Running Android next to Wayland

Published

It's now possible to run Android applications in the same graphical environment as regular Wayland Linux applications with full 3D acceleration.

Running Android has some advantages compared to native Linux applications, for example with regard to the availability of applications and application developers.

For current non-Android systems, this work enables a path forward to running Android applications in the same graphical environment as traditional non-Android applications are run.

What is SPURV?

SPURV is our experimental containerized Android environment, and this is a quick overview of what it is.

It's aptly named after the first robotic fish since a common Android naming scheme is fish-themed names.
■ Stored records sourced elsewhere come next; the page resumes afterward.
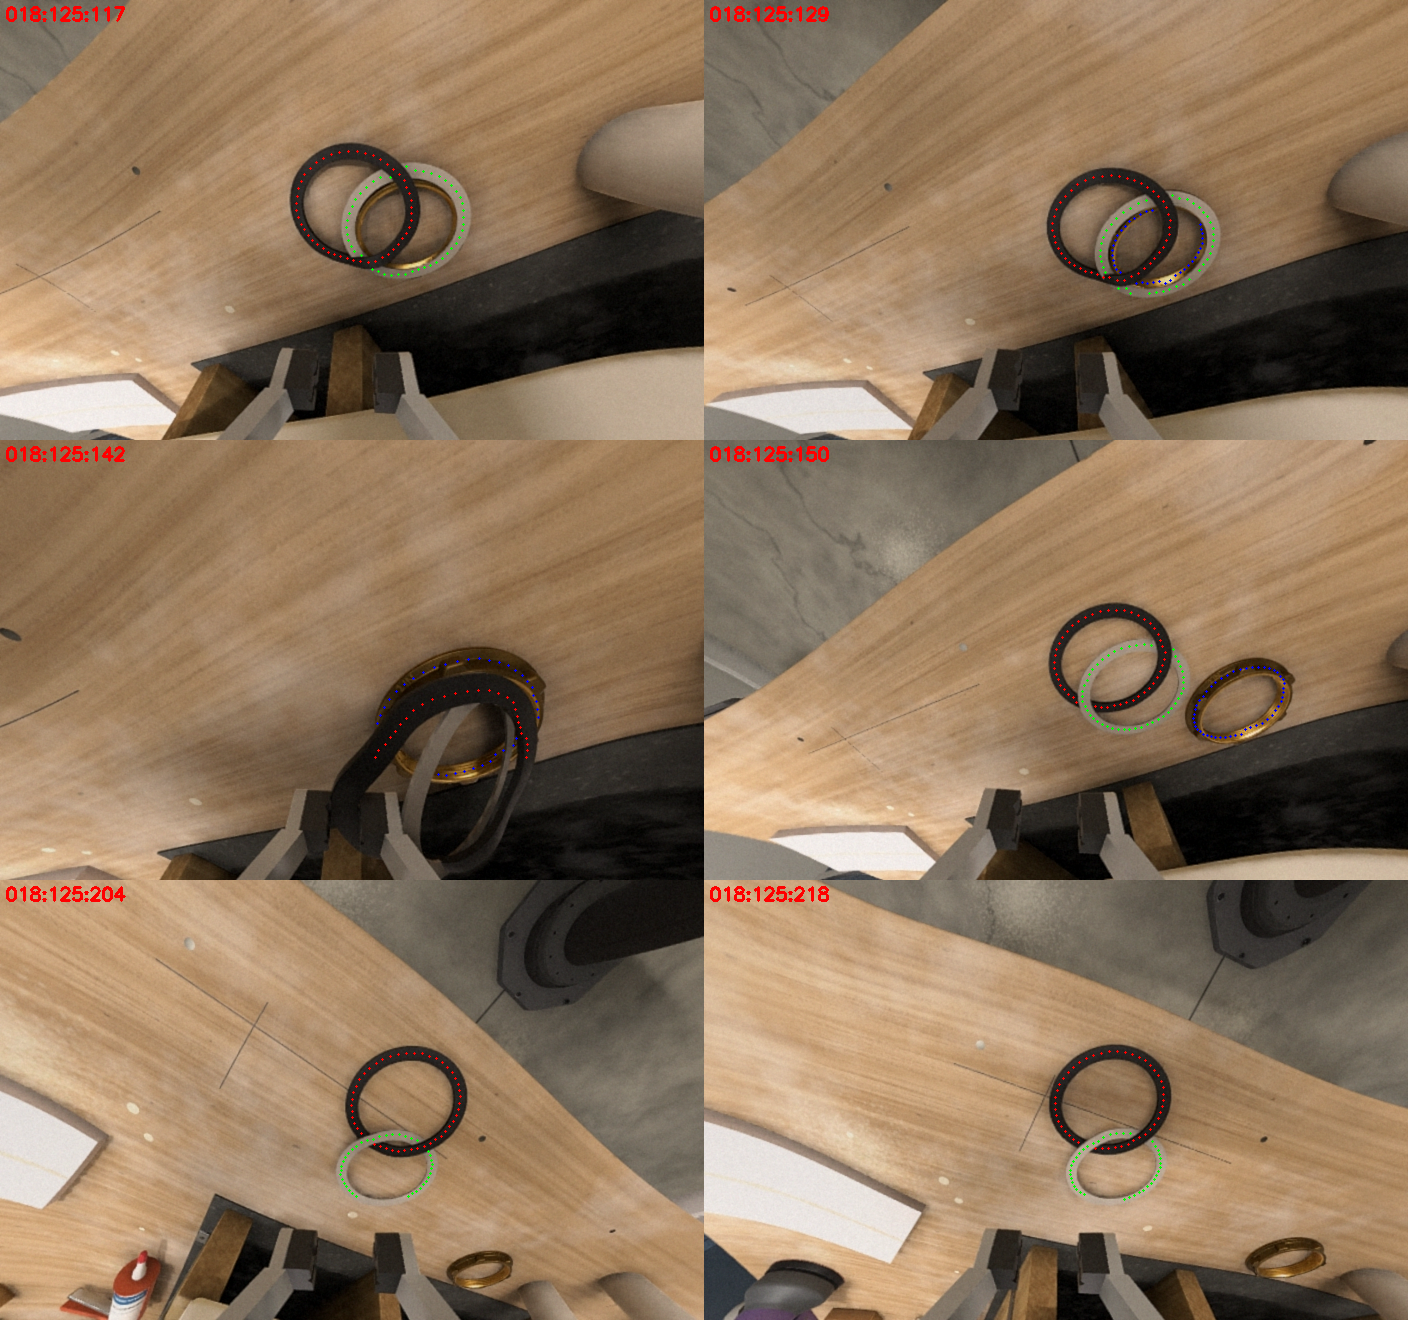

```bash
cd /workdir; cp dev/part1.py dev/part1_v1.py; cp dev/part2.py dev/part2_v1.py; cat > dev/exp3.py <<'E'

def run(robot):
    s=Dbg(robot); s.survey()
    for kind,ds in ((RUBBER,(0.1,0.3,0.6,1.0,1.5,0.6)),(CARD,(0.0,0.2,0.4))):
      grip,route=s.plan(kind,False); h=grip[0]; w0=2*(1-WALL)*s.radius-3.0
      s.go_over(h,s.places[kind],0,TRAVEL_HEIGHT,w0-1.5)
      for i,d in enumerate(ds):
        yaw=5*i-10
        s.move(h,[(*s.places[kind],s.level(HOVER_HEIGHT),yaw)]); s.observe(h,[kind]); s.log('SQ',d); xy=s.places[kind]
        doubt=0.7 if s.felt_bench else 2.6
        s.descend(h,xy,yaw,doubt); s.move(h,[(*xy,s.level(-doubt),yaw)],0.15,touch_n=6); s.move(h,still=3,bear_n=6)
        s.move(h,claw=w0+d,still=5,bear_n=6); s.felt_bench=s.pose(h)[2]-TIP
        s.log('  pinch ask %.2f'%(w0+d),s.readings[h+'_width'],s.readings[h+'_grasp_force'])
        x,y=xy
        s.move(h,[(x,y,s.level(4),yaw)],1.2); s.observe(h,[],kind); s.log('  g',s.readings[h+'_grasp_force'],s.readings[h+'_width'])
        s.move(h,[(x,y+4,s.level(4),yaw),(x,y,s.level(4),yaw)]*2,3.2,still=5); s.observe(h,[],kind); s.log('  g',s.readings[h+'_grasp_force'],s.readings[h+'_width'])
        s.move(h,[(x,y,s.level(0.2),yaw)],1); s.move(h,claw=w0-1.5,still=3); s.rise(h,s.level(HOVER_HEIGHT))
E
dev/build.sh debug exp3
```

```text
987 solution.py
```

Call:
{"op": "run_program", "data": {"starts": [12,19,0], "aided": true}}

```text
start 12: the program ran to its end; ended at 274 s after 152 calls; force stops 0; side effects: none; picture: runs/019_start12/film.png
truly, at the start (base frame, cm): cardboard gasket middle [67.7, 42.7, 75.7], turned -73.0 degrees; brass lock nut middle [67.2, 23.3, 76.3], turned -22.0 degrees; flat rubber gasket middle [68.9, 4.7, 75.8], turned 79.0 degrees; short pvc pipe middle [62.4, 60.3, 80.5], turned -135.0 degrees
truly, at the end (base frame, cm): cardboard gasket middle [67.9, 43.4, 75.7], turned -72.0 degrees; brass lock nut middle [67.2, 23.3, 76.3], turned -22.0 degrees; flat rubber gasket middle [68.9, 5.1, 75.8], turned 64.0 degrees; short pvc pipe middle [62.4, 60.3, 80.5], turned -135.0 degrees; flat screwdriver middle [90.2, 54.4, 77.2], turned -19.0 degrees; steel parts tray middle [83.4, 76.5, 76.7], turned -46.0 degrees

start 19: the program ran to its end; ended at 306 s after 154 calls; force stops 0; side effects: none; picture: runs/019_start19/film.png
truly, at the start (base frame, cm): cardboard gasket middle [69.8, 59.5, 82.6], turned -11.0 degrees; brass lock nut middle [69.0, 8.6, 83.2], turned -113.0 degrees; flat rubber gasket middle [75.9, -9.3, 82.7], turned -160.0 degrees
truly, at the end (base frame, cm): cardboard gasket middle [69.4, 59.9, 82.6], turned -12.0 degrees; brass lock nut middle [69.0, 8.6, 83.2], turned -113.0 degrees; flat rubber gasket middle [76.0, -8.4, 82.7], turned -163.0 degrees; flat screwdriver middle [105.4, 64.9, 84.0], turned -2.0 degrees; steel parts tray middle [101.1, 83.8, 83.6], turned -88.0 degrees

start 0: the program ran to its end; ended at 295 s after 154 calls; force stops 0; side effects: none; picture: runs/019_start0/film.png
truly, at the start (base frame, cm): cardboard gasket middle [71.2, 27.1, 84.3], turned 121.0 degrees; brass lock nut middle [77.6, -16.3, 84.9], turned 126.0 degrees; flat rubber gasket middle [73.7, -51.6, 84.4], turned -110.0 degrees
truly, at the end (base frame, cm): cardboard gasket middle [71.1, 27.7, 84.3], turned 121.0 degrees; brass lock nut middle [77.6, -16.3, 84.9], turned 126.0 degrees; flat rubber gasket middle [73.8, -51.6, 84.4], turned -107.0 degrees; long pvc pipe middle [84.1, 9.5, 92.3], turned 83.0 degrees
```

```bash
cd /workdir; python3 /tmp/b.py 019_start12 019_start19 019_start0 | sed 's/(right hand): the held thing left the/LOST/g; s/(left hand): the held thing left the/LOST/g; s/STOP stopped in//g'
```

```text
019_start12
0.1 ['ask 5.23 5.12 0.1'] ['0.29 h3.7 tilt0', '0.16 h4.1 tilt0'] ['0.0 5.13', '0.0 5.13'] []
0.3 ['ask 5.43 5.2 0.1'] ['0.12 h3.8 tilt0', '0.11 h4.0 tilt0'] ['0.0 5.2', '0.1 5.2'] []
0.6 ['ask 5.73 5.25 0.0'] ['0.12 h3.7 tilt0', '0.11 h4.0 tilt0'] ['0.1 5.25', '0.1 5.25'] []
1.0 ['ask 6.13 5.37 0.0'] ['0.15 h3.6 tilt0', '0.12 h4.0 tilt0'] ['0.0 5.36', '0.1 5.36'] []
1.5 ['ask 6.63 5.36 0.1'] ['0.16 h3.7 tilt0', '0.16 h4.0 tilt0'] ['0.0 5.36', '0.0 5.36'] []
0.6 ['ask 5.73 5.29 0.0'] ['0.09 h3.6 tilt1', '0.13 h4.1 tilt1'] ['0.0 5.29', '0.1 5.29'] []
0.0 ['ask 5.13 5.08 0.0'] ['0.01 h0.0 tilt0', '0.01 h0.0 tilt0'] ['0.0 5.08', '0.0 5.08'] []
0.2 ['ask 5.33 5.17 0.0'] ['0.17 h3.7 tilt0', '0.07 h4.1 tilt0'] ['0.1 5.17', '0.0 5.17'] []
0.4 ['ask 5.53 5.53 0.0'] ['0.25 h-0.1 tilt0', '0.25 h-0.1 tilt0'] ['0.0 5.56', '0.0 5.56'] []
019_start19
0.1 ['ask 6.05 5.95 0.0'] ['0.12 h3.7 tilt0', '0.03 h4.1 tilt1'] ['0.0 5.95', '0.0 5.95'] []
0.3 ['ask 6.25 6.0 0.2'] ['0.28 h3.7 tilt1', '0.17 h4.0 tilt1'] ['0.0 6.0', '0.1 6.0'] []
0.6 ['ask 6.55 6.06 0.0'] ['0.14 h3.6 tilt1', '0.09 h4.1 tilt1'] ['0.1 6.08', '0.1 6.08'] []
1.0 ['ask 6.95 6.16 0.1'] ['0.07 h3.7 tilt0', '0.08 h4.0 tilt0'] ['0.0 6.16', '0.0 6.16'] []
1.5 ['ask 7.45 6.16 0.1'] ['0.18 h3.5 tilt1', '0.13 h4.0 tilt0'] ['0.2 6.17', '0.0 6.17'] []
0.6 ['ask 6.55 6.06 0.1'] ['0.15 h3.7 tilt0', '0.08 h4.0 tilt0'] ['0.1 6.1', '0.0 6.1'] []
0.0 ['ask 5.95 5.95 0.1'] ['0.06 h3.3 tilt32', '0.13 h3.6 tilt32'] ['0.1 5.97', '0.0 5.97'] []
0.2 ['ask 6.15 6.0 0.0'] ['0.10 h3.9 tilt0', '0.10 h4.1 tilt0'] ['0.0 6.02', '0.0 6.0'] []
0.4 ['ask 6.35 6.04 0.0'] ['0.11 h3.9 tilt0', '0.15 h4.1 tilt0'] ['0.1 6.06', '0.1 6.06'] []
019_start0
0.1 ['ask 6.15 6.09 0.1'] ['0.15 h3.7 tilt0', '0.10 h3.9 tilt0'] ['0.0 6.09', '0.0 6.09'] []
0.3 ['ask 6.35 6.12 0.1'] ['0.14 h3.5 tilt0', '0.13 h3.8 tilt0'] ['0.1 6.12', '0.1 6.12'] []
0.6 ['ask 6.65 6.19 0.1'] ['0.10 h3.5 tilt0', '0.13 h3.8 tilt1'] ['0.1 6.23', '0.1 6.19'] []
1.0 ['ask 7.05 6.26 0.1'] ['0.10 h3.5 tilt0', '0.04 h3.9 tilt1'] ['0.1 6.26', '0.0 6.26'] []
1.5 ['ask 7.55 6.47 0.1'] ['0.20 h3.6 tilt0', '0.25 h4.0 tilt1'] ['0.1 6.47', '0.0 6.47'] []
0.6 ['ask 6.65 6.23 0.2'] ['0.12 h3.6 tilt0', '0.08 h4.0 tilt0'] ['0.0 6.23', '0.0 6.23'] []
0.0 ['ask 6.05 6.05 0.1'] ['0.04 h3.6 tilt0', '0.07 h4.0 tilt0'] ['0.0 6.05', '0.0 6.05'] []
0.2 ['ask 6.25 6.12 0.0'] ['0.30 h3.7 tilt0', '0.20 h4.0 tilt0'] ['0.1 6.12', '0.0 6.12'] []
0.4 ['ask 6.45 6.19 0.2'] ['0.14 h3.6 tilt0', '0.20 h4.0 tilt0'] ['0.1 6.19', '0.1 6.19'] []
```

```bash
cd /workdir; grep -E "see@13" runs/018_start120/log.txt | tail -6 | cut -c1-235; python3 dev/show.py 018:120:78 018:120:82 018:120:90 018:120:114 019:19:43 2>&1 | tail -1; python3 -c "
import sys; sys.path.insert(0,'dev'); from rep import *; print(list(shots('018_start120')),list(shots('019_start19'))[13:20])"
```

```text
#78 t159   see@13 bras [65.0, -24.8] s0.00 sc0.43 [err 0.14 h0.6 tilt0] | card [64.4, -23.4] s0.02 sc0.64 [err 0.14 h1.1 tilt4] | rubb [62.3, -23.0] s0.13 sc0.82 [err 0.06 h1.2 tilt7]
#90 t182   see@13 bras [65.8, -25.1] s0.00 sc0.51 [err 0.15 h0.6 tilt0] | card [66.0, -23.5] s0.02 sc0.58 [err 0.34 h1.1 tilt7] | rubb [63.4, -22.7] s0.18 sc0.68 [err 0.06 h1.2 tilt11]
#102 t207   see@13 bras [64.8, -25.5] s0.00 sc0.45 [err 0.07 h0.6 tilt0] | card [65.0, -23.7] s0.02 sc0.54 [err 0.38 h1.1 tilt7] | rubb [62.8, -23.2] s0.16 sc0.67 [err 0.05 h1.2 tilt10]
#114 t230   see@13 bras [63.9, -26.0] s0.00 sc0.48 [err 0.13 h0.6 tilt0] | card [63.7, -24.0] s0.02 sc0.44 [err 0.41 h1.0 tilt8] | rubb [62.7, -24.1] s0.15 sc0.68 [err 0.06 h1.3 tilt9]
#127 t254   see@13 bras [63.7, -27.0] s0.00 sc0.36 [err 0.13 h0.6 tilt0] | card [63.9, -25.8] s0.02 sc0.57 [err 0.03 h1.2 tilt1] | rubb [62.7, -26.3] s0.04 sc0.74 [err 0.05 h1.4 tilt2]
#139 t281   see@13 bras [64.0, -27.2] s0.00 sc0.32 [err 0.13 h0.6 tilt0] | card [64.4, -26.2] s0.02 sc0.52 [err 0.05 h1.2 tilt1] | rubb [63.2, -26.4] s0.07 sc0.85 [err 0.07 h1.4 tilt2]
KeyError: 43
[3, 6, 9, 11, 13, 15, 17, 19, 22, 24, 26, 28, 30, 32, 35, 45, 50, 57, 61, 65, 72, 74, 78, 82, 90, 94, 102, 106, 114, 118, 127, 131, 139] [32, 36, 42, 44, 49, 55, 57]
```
Much like its spiritual ancestor Goldfish, the Android emulator.

Other Android Compatibility Layers

This means that Anbox which is LXC based, is different from SPURV in terms of how hardware is accessed. The hardware access that Anbox provides in indirect, and through the Qemu Pipes functionality, which is something it adopted from the Android (goldfish) emulator.

Shashlik and Genimobile are Android on Linux integration layers both based on Qemu, which means even better security properties than Anbox and certainly SPURV, but at the cost of an even larger performance penalty.

Direct Hardware Access

SPURV is different from other Linux desktop integrations for Android since it offers direct hardware access to the Android application. This is a choice we made for performance reasons. But has drawbacks, especially when it comes to security.
Using direct hardware access does however grant us increased GPU and CPU performance, which is important since we're targeting embedded platforms which can have very limited resources.

Components

SPURV consists of a few different parts, all living in the same project.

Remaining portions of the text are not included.